Shocked by the picture, the woman then turns to her husband, the real first-person narrator, and begins to tell him all about Javiera, the woman she met during her university days. As the words pour out of her mouth, we learn all about the charismatic friend and her young lover, Donoso. However, Bisama's novella is a story that's just as much about the couple in the café - and the country they live in - as about the woman in the newspaper...

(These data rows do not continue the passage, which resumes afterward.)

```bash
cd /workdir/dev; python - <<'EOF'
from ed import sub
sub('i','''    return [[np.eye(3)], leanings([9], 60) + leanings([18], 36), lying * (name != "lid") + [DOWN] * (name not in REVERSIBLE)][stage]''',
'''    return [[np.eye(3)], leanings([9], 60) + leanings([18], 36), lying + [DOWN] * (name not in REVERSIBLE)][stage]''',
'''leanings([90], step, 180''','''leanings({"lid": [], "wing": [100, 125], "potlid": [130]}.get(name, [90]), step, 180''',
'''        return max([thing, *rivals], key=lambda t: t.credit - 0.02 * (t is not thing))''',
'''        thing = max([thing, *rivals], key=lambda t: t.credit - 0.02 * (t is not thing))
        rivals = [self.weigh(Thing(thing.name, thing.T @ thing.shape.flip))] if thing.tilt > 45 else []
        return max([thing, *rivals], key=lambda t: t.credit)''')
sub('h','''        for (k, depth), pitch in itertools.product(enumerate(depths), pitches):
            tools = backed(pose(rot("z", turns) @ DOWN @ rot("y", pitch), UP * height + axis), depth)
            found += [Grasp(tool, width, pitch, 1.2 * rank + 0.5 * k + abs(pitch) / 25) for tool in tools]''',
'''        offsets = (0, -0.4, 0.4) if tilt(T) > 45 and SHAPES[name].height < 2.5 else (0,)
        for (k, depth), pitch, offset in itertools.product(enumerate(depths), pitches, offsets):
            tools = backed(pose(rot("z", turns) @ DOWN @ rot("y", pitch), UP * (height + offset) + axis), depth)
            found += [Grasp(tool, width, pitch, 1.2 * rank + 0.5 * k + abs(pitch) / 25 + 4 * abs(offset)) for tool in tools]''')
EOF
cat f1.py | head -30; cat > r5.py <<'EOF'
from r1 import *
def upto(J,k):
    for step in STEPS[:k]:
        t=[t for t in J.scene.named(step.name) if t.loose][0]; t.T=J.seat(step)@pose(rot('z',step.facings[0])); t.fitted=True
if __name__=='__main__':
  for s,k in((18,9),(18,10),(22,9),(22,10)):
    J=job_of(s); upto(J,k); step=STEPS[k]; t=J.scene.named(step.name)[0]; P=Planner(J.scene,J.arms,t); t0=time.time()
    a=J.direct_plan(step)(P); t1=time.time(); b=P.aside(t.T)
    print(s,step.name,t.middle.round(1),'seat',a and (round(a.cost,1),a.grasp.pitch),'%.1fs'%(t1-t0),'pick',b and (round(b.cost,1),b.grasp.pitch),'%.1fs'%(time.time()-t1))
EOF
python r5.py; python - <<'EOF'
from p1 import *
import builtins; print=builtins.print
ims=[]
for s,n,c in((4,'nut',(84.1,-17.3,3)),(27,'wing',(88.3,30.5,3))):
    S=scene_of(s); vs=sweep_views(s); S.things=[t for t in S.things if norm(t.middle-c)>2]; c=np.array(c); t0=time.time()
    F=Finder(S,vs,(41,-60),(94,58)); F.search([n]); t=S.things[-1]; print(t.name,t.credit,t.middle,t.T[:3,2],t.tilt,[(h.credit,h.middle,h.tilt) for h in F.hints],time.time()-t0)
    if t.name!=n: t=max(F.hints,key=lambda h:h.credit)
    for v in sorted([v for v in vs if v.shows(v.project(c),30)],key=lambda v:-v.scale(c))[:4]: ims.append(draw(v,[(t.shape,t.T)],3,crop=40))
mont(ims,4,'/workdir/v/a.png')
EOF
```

Javiera is, though, the stand-out character of the book, a woman with an impressive past:
"Javiera use to talk so loudly that sometimes you'd think she was shouting. The next day we heard half her life in five minutes, when she asked us to stay after class to choose a student representative. Of course, we immediately elected her. That day, she told us she'd been expelled in the eighties. She told us how the rector had called for her head and she was kicked out of school. She left the country. The rest of us had all been just kids back then. None of our life stories could compete with hers."In a time of caution and moderation, Javiera is a woman who makes no secret of her political leanings. Having suffered horribly under the previous regime, she's determined to make herself heard, the one person who refuses to hide in the shadows.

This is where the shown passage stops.